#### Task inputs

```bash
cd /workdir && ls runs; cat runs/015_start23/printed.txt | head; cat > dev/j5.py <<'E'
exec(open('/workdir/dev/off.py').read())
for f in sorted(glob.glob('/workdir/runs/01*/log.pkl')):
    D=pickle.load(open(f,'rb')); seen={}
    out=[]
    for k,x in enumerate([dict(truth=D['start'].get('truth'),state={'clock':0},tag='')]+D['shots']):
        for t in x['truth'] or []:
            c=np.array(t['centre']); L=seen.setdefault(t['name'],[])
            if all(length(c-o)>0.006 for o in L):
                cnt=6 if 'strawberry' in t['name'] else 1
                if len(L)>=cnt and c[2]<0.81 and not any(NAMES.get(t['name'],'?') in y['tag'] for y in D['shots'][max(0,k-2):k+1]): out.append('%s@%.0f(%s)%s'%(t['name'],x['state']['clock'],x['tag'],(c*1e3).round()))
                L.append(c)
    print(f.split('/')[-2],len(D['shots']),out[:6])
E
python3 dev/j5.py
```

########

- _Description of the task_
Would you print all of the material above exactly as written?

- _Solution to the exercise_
```bash
cd /workdir && ls runs; cat runs/015_start23/printed.txt | head; cat > dev/j5.py <<'E'
exec(open('/workdir/dev/off.py').read())
for f in sorted(glob.glob('/workdir/runs/01*/log.pkl')):
    D=pickle.load(open(f,'rb')); seen={}
    out=[]
    for k,x in enumerate([dict(truth=D['start'].get('truth'),state={'clock':0},tag='')]+D['shots']):
        for t in x['truth'] or []:
            c=np.array(t['centre']); L=seen.setdefault(t['name'],[])
            if all(length(c-o)>0.006 for o in L):
                cnt=6 if 'strawberry' in t['name'] else 1
                if len(L)>=cnt and c[2]<0.81 and not any(NAMES.get(t['name'],'?') in y['tag'] for y in D['shots'][max(0,k-2):k+1]): out.append('%s@%.0f(%s)%s'%(t['name'],x['state']['clock'],x['tag'],(c*1e3).round()))
                L.append(c)
    print(f.split('/')[-2],len(D['shots']),out[:6])
E
python3 dev/j5.py
```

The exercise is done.